Avalanche at Wild
The Minnesota Wild are fighting for their playoff lives and try for a fourth consecutive victory when they host the Colorado Avalanche on Sunday. It seemed Minnesota was destined to earn one point Friday against Dallas but Joel Eriksson Ek scored his second goal of the game with 27 seconds remaining to give the Wild a 3-2 victory and plenty of momentum heading into their Central Division battle with Colorado.
"These are important points for us," Eriksson Ek told reporters after recording the first two-goal game of his career. "We have to put more games together and keep winning, and this was a step in the right direction." The Avalanche on Saturday won their third straight and sixth in the last seven games, coming from behind to defeat the red-hot Blue Jackets in Columbus on Nathan MacKinnon's goal with 4:34 remaining. Colorado moved to within five points of first-place St. Louis in the Central while one point ahead of Dallas and seven in front of fourth-place Winnipeg with three games in hand on the Jets. The Wild won the last two meetings after the Avalanche took the season's first encounter as Minnesota defenseman Ryan Suter (two goals, three assists) and Colorado rookie blueliner Cale Makar (two and two) were big producers in the three games.
TIME: 7:30 p.m. ET. TV: NBC Sports Network
ABOUT THE AVALANCHE (31-16-6): MacKinnon leads the team with 31 goals and 75 points - fourth-most in the league. Nazem Kadri has four of his 19 goals and seven of his 35 points in the last five games after tying Saturday's contest with 8:15 remaining. Pavel Francouz (12-4-2, .924 save percentage) is expected to make his first start in goal since Jan. 20 after Philipp Grubauer made 31 saves versus Columbus.
ABOUT THE WILD (26-22-6): Eric Staal paces the club with 39 points but recorded only one in four games since the All-Star break. Kevin Fiala (33 points) had an assist Friday and has three goals and five points in his last three games.

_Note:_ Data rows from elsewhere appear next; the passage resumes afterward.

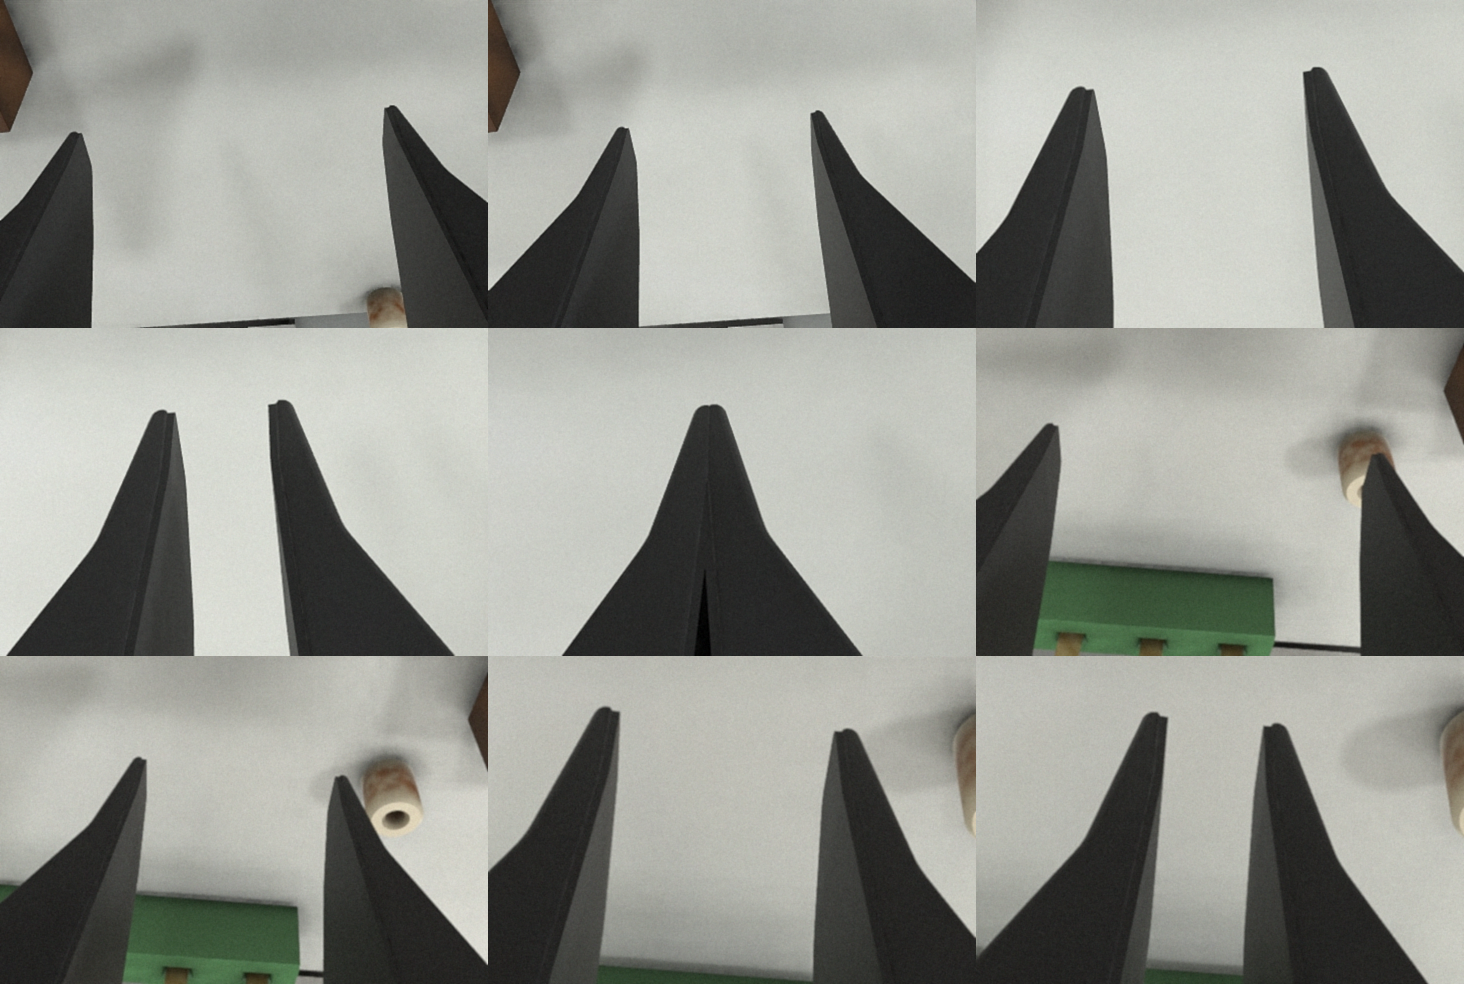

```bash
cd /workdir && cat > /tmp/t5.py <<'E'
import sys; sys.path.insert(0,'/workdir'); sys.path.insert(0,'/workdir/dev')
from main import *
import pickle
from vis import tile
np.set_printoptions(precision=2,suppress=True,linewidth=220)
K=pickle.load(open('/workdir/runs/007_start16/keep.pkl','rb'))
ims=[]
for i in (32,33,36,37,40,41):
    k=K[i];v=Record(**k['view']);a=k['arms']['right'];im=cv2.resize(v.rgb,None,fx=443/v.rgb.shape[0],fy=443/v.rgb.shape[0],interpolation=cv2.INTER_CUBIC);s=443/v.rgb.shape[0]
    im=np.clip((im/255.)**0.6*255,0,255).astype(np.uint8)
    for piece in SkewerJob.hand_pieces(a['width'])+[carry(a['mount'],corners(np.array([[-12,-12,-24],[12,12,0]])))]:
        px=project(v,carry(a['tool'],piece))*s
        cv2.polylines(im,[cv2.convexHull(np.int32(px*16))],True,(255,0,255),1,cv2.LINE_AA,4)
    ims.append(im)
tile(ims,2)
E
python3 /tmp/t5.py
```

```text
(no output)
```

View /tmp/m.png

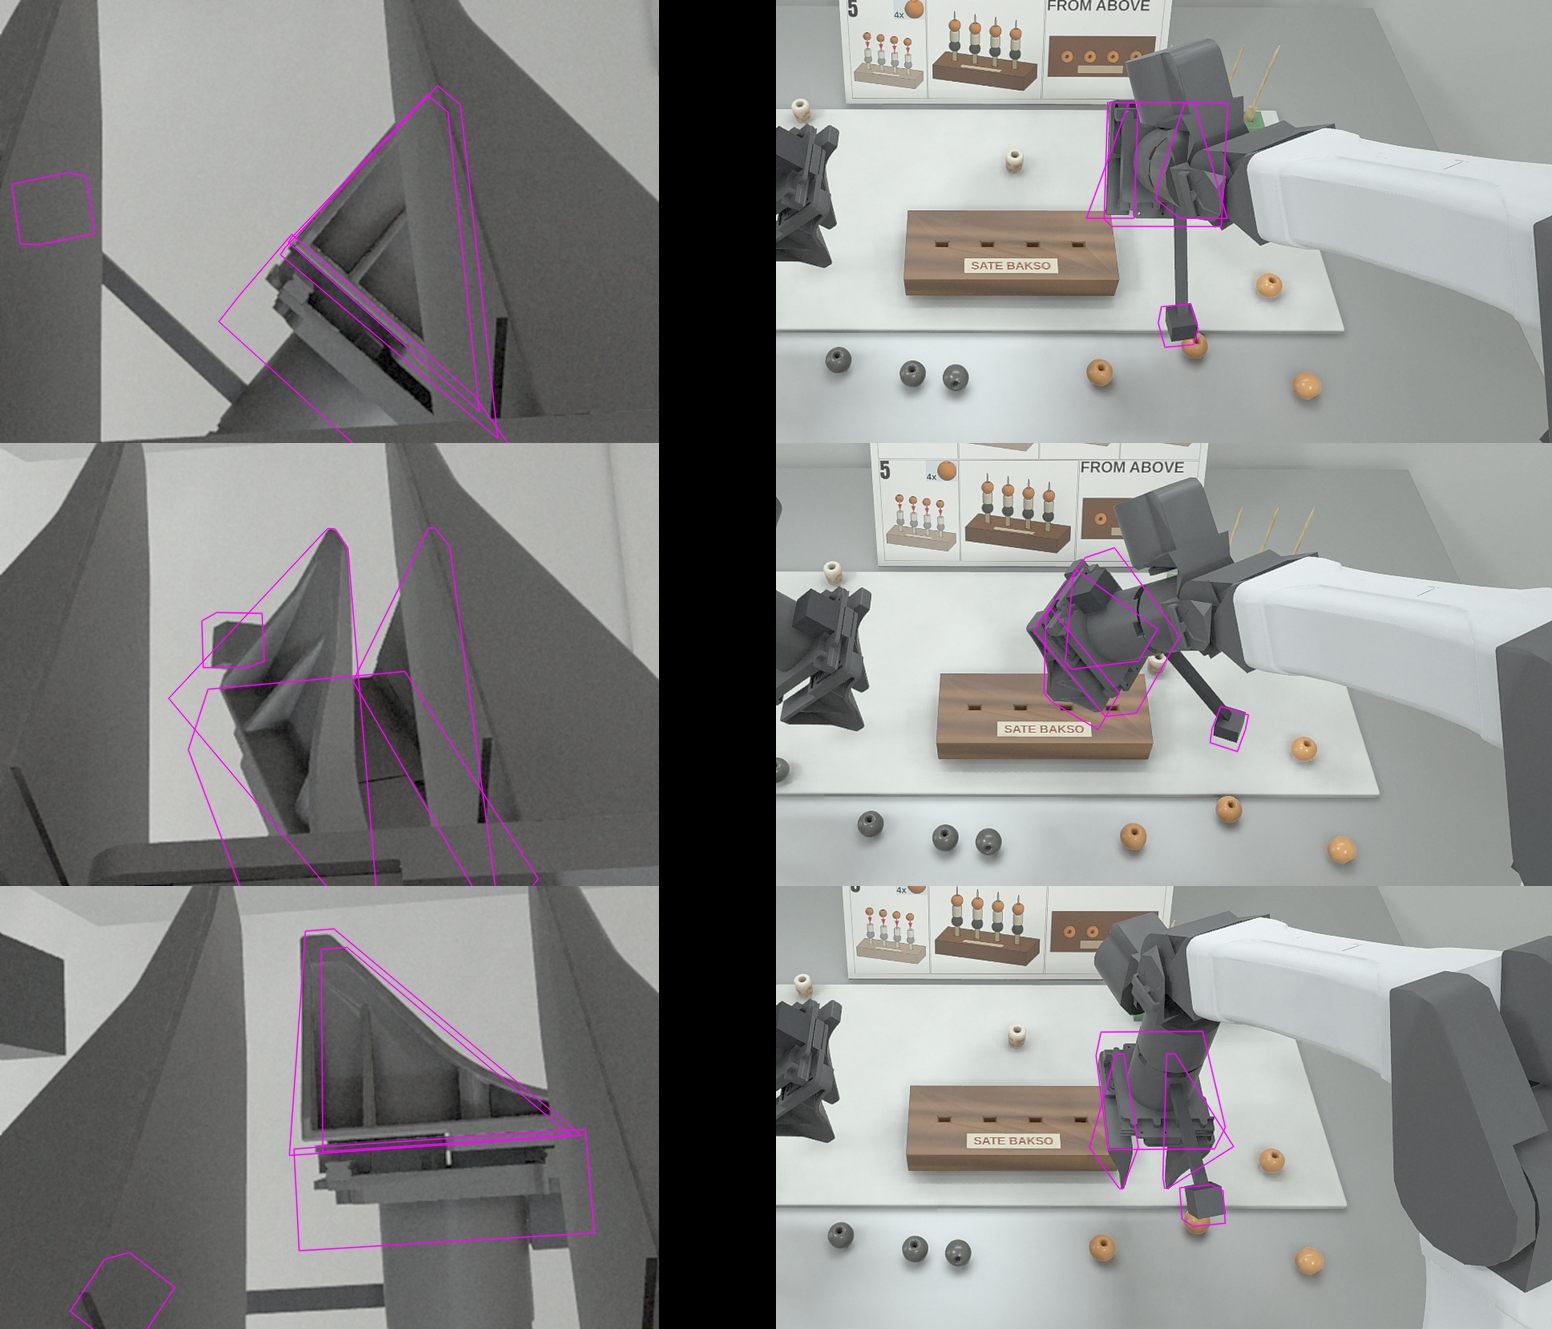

Suter (38 points) has an assist in each of his last three games while Zach Parise, who played his 1,000th game Friday, leads the team with 20 goals.
OVERTIME
1. Minnesota has yielded three power-play goals in the last two games - six in the past four - and has the league's worst penalty-killing unit at 73.8 percent.
2. Colorado is the highest-scoring team in the NHL at 3.66 goals per game.
3. The Wild are a division-worst minus-11 while the Avalanche are a Western Conference-best plus-42.